A beautiful work of art by the well-known ceramist Pieter Groeneveldt for the Modernist and/or Brutalist collectors out there. His quote "For me, the richness of simplicity is the greatest asset" appears as the most apt summary for the source of his creative inspiration.
The red terracotta clay form of this Chimney vase is deceptively simple because the depth is all hidden in the glaze. The base glaze is a deep seaweed / sage green, deep enough that at first glance, it would appear to be a dark granite, layered over the darker glaze is the pale green lava foam, thick and sumptuous in texture and varying in hues with light sgraffito to reveal the layer beneath.
This piece would suit a Minimalist, Contemporary or even Industrial decor themed room.
Excellent, with a few movement marks on the base, please refer to photos as part of condition report. The base of the vase is inscribed with the numbers '152' and 'Holland'
c. 3.8" / 9.5 cm x c. 6" / 15 cm wide x c. 4.9" / 12 cm in depth.
Rim: c. 1.5" / 4 cm x c. 1" / 2.5 cm
Unpackaged weight: c. 0.9 kg / 850 g
Vase will be securely packaged and shipping will be insured.
Shipping will be combined for multiple items.
A BIT OF HISTORY
Born 1889, Groeneveldt was a Dutch artist and ceramist who was active during the greater part of the 20th century. After finishing the Arts State School in Amsterdam around 1914, the young Groeneveldt developed a broad range of skills including painting and sculpting. However, ceramics attracted his attention the most and it is through ceramic that Groeneveldt famous. Many ceramists of the time were part of a modern art movement which abandoned figurative designs and decoration and instead brought forth strong emotive effects created by glazes in various colours and textures.

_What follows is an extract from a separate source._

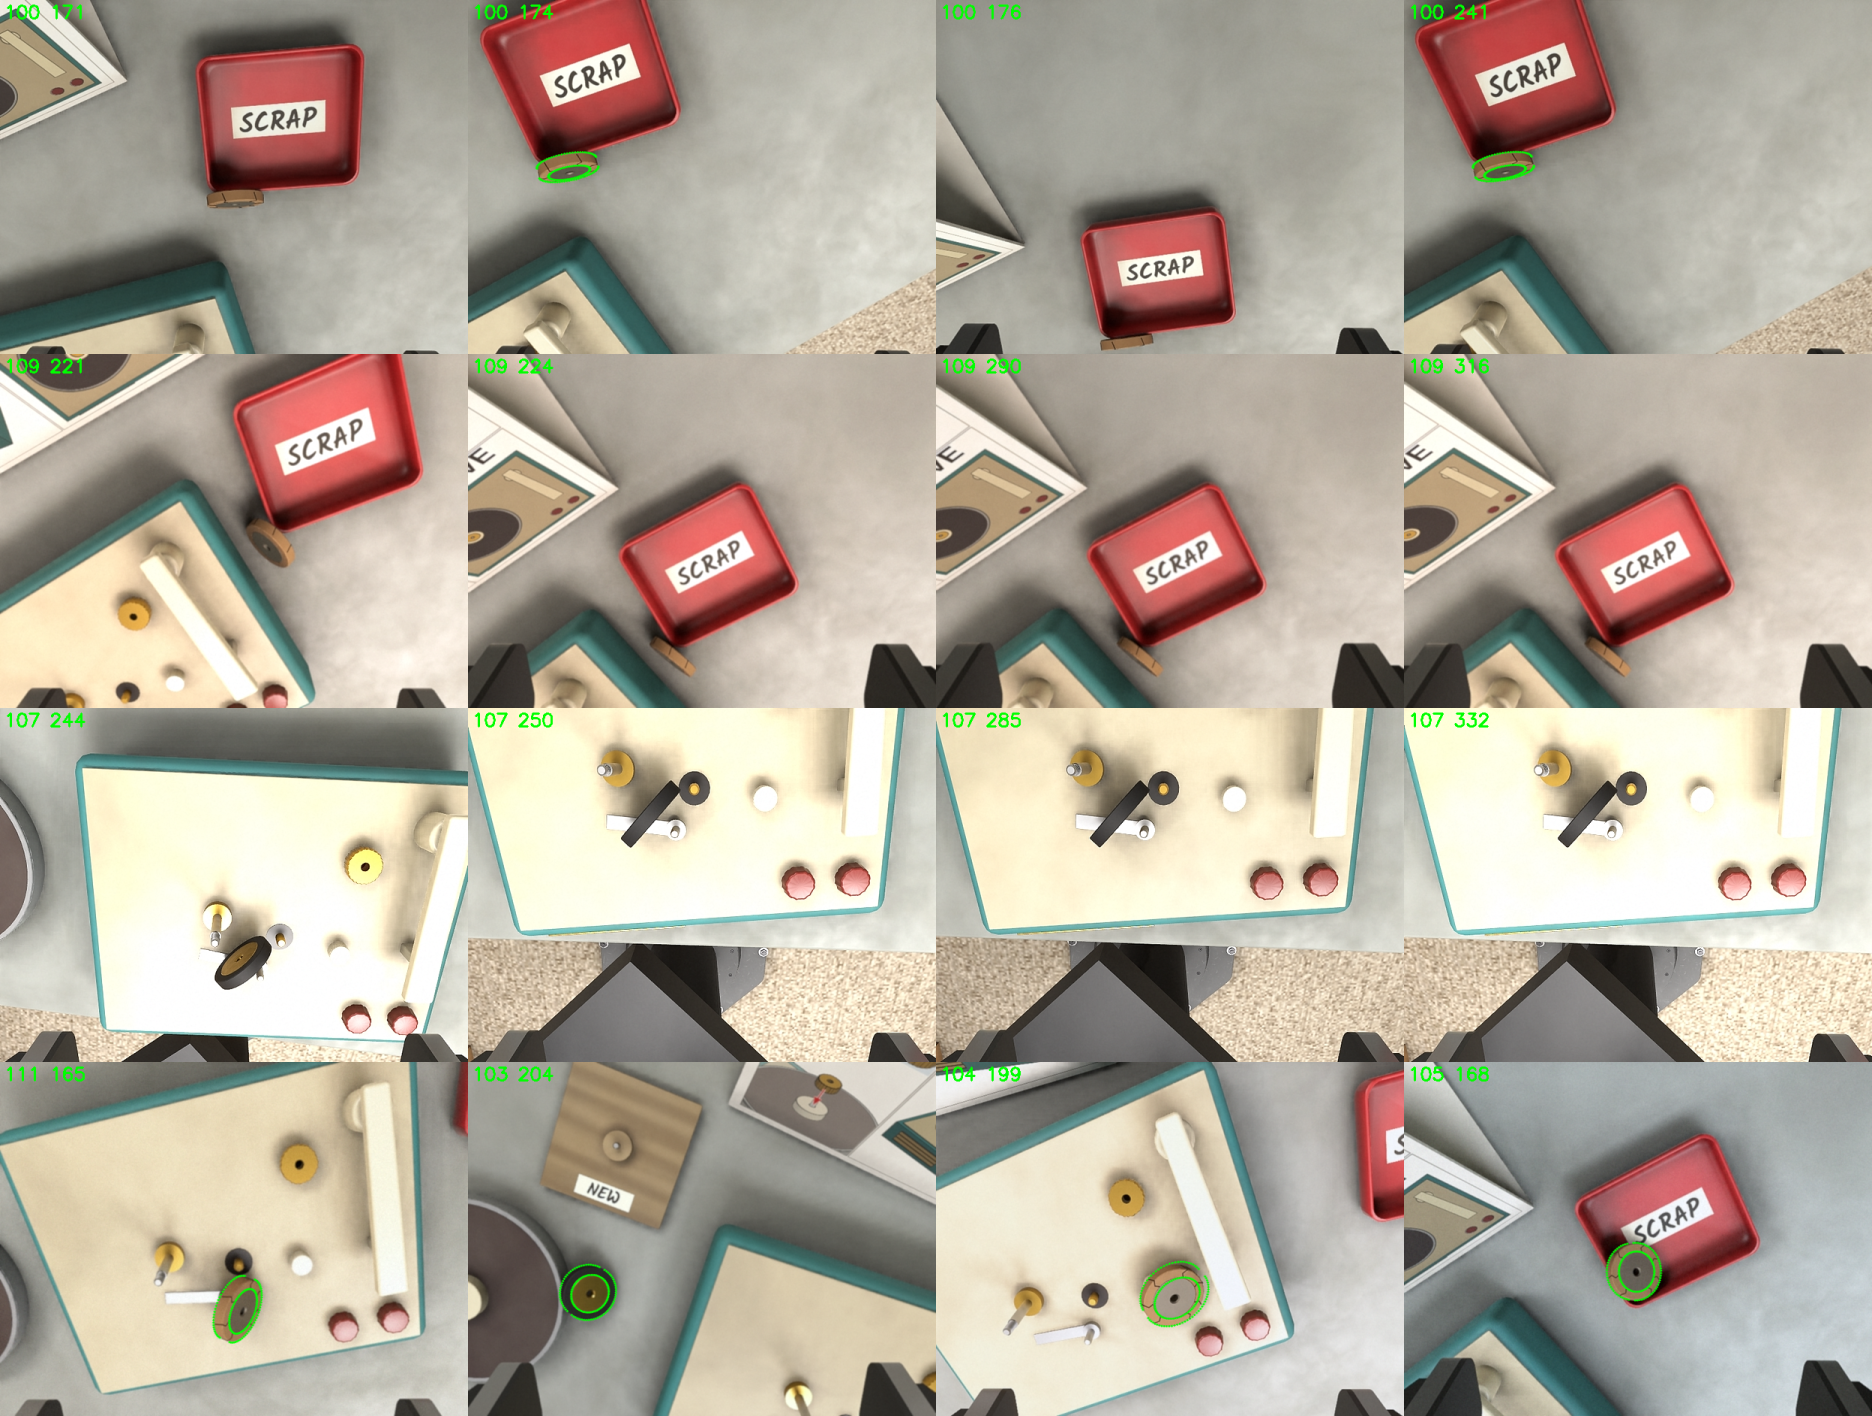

Much of his earlier work shows very subtle variations in colour caused by different layers of glaze put over one another. His later work often shows the travertijn (travertin) effect: a roughened surface wiped with a dark glaze, creating a stony, wood-like travertin-effect and this style was introduced in the Netherlands by Groeneveldt during the 1960s. However, cheap, mass-produced pottery from Western Germany and other countries flushed the market in the 1960s and in 1972, after a drawn-out struggle, Groeneveldt's Voorschoten workshop succumbed to financial difficulties. However, Groeneveldt remained artistically active until the very end of his life, continuing to produce ceramic works at home. Groeneveldt died in 1982, at the age of 93.